Not satisfied with the Tim’s income, against his wishes, I got a job. Then when I couldn’t quit, I made it his fault for not making enough money. When he did silly things at the dinner table, instead of enjoying the humor, I scoffed at his lack of refinement. And don’t get me started on his need to come to my rescue and fix everything. Really Tim – sometimes it was okay to buy a new blow dryer.

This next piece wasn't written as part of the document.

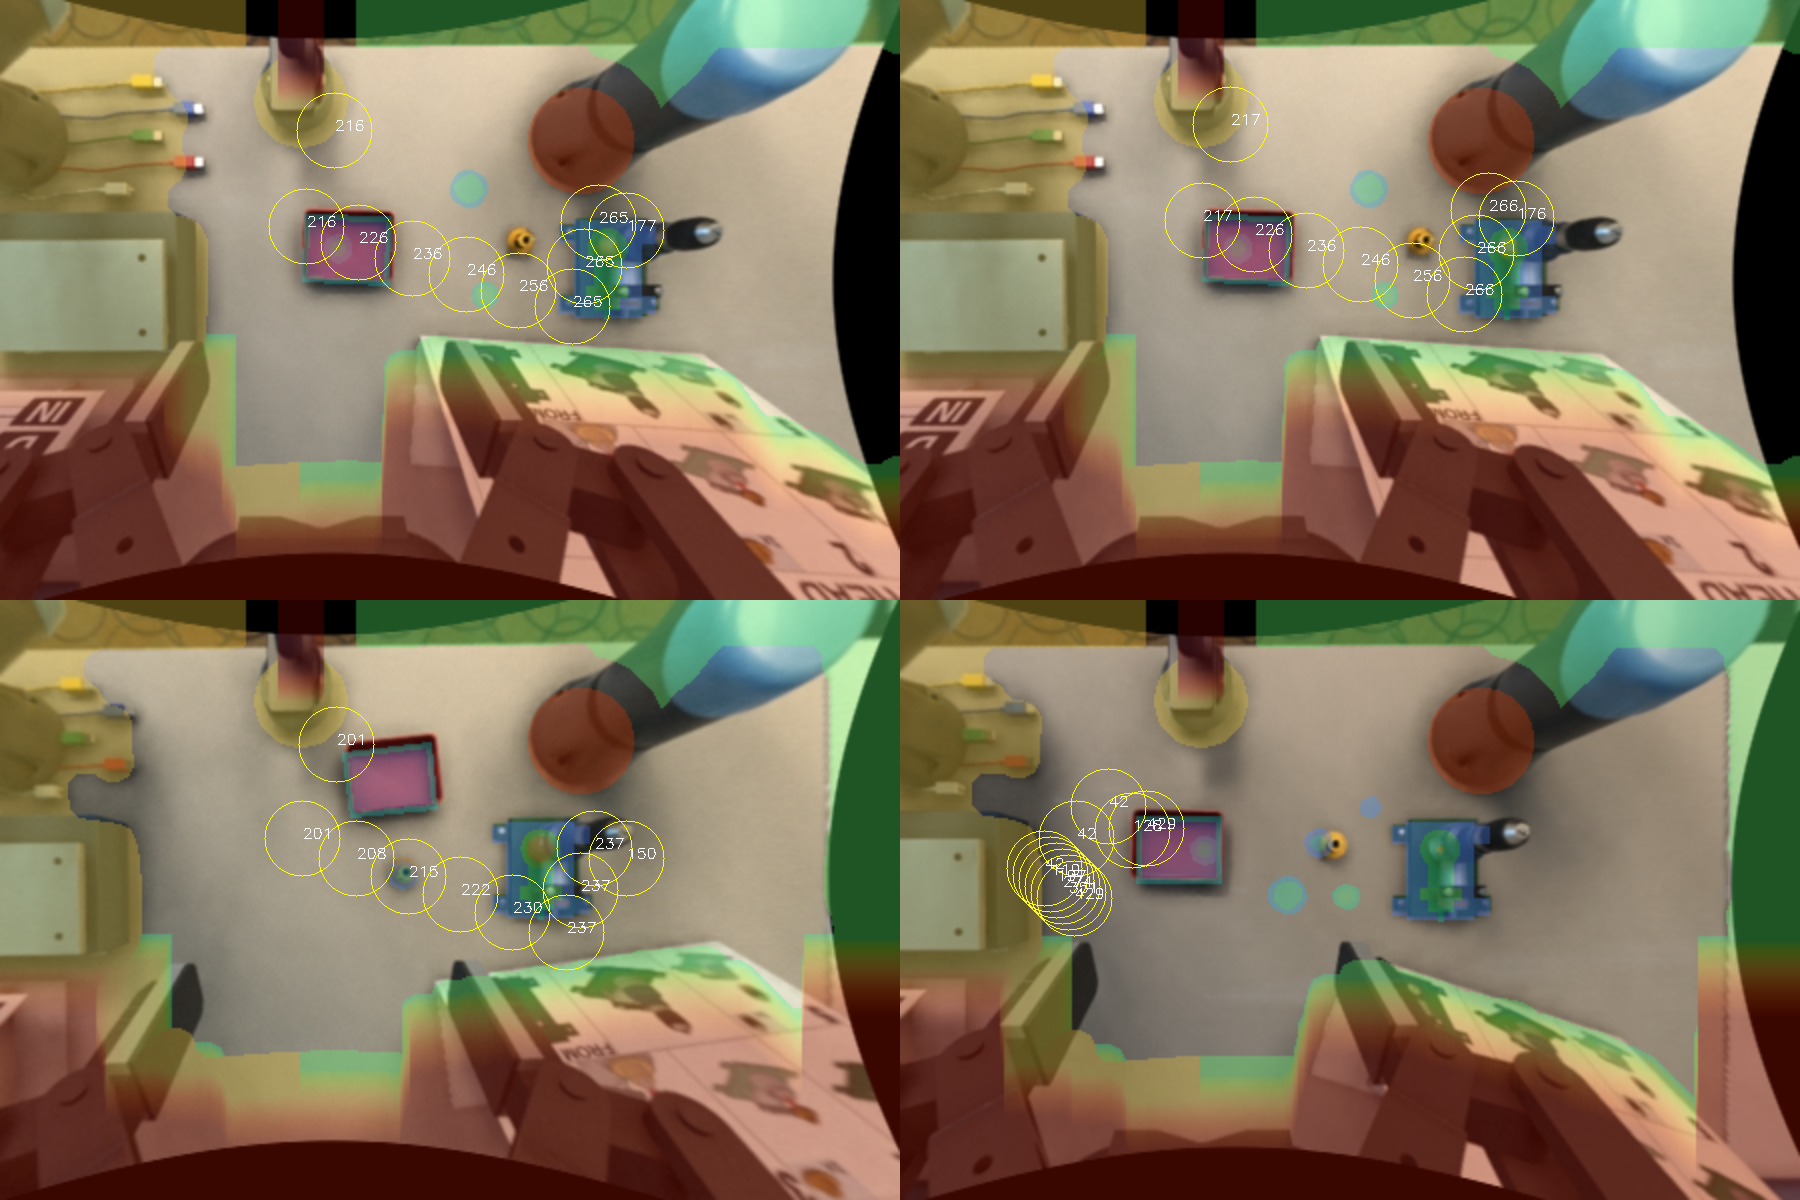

Sadly, I treated God the same way. As a little girl, I created an ideal image of who He should be. Then daily, I laid before Him a list of demands I felt He should meet. Then when He didn’t deliver, I altered my image of Him, and not my list of demands.

When Tim got sick with cancer, my blinders started to come off. I began to see a man who, like me, had to fight against his own sin. To struggle in that tension of being the person he was at the same time trying to understand me.

And like Scarlett after her flight through the fog, I found myself hearing,

“It was obvious we were meant for each other…I was the only man of your acquaintance who could love you after knowing you as you really are…I loved you and I took the chance.” 

Love is always a risk. And to fully love requires taking a chance. I’m so glad I took a chance on love. And I’m glad Jesus took a chance on me. Even unto death on a cross.

A Dream Come True

As a kid I remember longing for two things – a family and to go on vacation. The two were clearly tied together because every summer, I watched my neighbors load up their cars with suitcases, then the family got in and they drove away together.
Families went on vacation.  Vacations were for families.
I wasn’t an orphan, but my family was shattered. My mother and father rarely spoke without a fight and things between them ended very badly.
But to my surprise, a teen pregnancy led to a marriage, the birth of my daughter Kelly, then her brother Daniel. And in a few short years, I found myself with a bona fide family.
So of course I insisted on lots of vacations. And I didn’t care where we went. But the surprise I never expected was the many nights spent around the dinner table. The warm conversation. The uproarious laughter. The nights nobody wanted to leave.
Over the past few years, so much of what I did with my family has changed. I’ve lost Tim, Kelly and her family moved out of state, and in just few days, Daniel leaves for his families big move north. Not my idea of how a family is supposed to be.
Change – it’s never simple. Those easy days of having my family close by are gone, and I want them back.
As parents, our greatest hope for our children is for them to move on and develop families of their own. To take what we taught them and create their own traditions, go on vacations, and build their own lives outside of ours.
We’re supposed to want all that for them right? So why when it happens, is it so painful? 
For the rest of my years, I’ll cheer on my children and grandchildren in whatever they chose to pursue. When possible, I’ll chip in toward any goals and dreams they hold dear to their hearts.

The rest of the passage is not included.